When you can invest in the school by helping them establish programs that serve their students, you are showing families in the community that the Church cares about them. Sometimes the best way to partner with a school is to invest in them without expecting anything in return.


You might now have time to get involved in the local schools, primarily if you work in a region with them. Instead of trying to partner up with each school, discover parents who are involved. Over the year,s, we’ve encouraged parents in our parish community to run for the PTSA (Parent, Teacher, Student Association). We’ve found parents who are assistant coaches or volunteer in other ways at the school.

We ask those parents to keep the parish in mind when certain initiatives pop up. For example, if the school is looking for space or sponsorship, we can provide it.

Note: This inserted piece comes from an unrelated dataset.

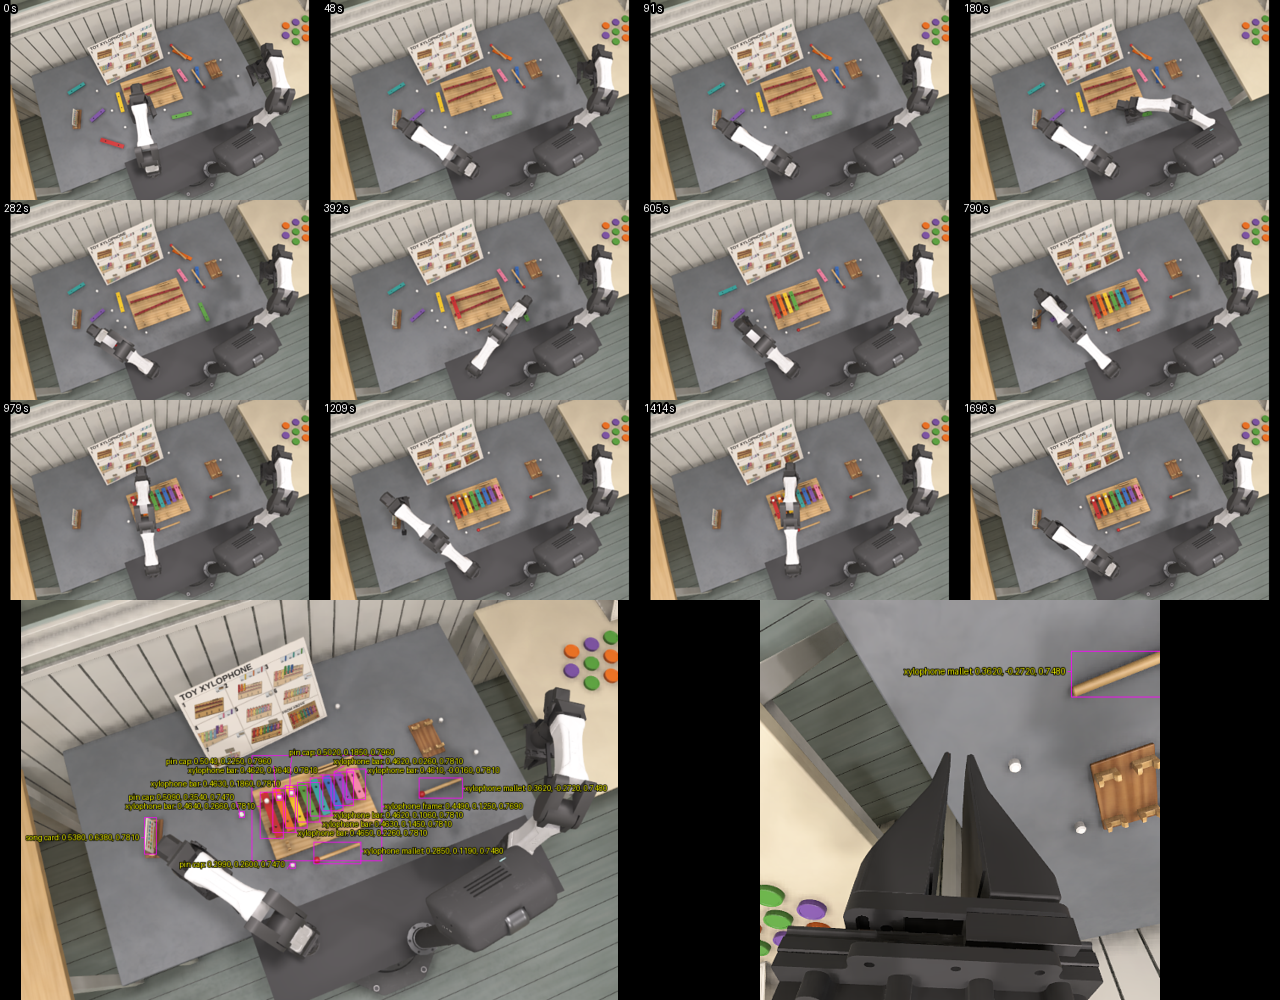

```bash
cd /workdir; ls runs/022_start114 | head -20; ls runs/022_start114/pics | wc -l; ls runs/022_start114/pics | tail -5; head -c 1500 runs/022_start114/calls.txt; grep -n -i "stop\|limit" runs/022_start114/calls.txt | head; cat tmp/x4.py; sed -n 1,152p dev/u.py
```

Get parents thinking about the parish as they get involved in the school and you’ll see a bridge built between the two communities.


Try to be present, whether it’s a major sporting event, the school musical, or an art fair. Your presence is not only important for the students, but it’s a chance to meet parents, teachers, and school administrators. Whenever a school event is open to the public, it’s a way for you to break the ice and make yourself known. If you are afraid of going alone, reach out to a coworker or fellow ministry leader. Maybe there are parents or a family you know will be present. Take some of your office hours off campus and go into the community. Your presence will speak volumes.

Schools are essential to your mission field, and you must be present whether you are the youth minister, faith formation coordinator, or pastor. Connecting with the schools in your community will give you more opportunities to share the love and word of God.

How have you built partnerships with schools in your community?